Frank Johnson, the finest and funniest parliamentary sketch-writer of his generation died, too young, in late 2006. His widow, Virginia Fraser, has now compiled and edited a selection of his writings. It is mostly about domestic politics as seen from his seat in the press gallery of the House of Commons, interspersed with expeditions to by-elections and general elections. There are also pieces on his early life in Shoreditch, his lifelong enthusiasms — opera, ballet, warfare, diplomacy — and at the end of his life, his newly acquired house near Montpellier.
In a work of this kind it is a temptation to review the man and not the book. I shall not resist it altogether. However, it is worth trying to recapture something of Frank’s style by means of quotation. One of his favourites was Lord Goodman, now largely forgotten, but once a character — both comic and threatening — who bulked huge in the affairs of the nation. He described Goodman as ‘the greatest solicitor since Cicero’. Here he is descending, on the Croydon by-election, in October 1981, legally to menace one of the candidates:
Furthermore, there is not a jot or tittle of any suggestion to the contrary — or jit or tottle, tittle or bottle. There is not a scintilla, whatever that may mean, of evidence. It is all a farrago of untruths, and indeed a fandango if required. (Lord Goodman’s prose style is infectious on these occasions).
Frank’s best-loved line came from Sir Denis (as he later became) during the general election campaign of May 1979. Margaret Thatcher had ‘clasped a fragile, newly-born calf to her bosom as determinedly as if she were Cleopatra with an asp’. Her husband remarked: ‘If we’re not careful, we’ll have a dead calf on our hands.’
Frank hated the post-war consensus as it had developed between 1945 and, I suppose, the mid-1970s. He and I often discussed the pernicious influence of television programmes such as Hancock and Steptoe & Son. The supreme crime for these script-writers was pretension, getting above yourself, thinking you were better than you were. He thought the trade unions, above all, had held the working classes back. It was a specifically English — perhaps more specifically still, East London — characteristic, rather than Scottish or Welsh.
We would sometimes discuss the great editors or other journalists who had flourished at the end of the 19th century and the beginning of the 20th. Britain’s golden age of meritocracy came later. It came in with the wartime generation, continued with the post-war period and ended at some time in the late 1970s. Frank would have been 18 in 1961. He would certainly have benefitted from the educational expansion of the last century, as later generations were not to do in succeeding decades. But somehow he managed to slip through the eductional net. He left his secondary school in Shoreditch with one O-level in ‘commercial subjects’. He had a lucky escape.

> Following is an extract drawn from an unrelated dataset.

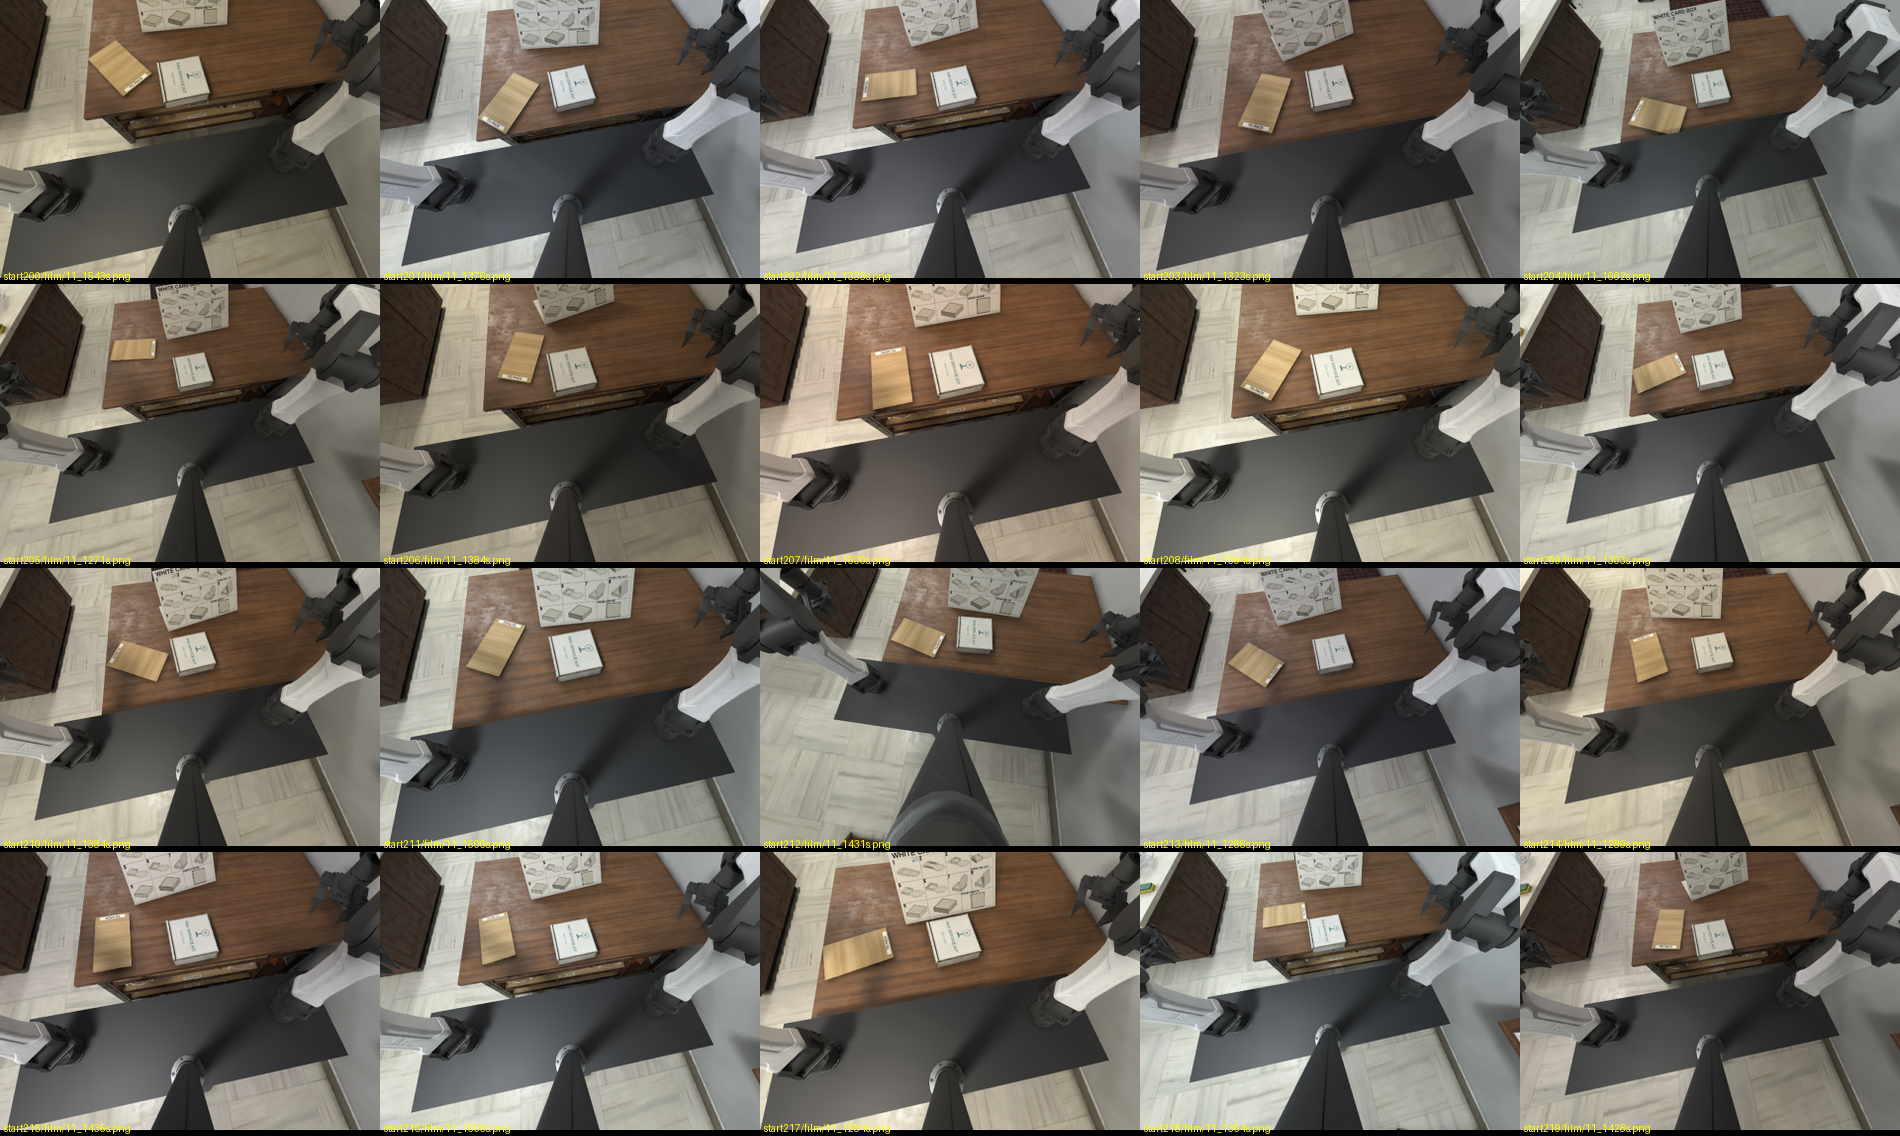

He was introduced to the opera when he was a member of the chorus of Urchins (so designated in the programme) from his school engaged by Covent Garden. In Norma he was clasped to her breast by Maria Callas, and lived to tell the tale. He early embarked on a fierce course of self-improvement. For that reason he determined to become a journalist. To this end, he took a job as a tea-boy (or copy-boy or messenger: the term varied) on the Sunday Express in Fleet Street, up the road and not far from his home. It was at the paper that we first met, though we did not realise it till later, 15 years afterwards, when we were both working at the House of Commons.
The messenger boys would sit on a bench, jostling and provoking one another. It was a Dickensian scene. When we came to know each other in later life I asked him:
‘What did you think of me at the time?’
He said: ‘We didn’t think you were a proper journalist at all.’
‘Why not?’
‘You didn’t use a typewriter, but wrote with a pen, with your eyes very close to the paper, and you had very odd trousers.’
‘What sort of trousers?’
‘Army surplus trousers.’
The chief topic of conversation among the messenger boys was whether they would prefer to go to bed with Susan Barnes (later Susan Crosland) or Dee Wells (later Lady Ayer), both American beauties who stood out from their dingier colleagues at the Express.
These exchanges occurrred when, completely by chance, we shared a house in Islington. For a decade we occupied adjoining flats, Frank downstairs, with myself on the first floor. It was here that I first heard him use the phrase ‘the chattering classes’. Subsequently I used it several times myself in the Observer. But the source and originator was undoubtedly Frank. I think it was probably in the Daily Telegraph but I never managed to track it down. Virginia Fraser, in her compilation, does not include the phrase, as far as I can see. In all other respects, it is a model of its kind.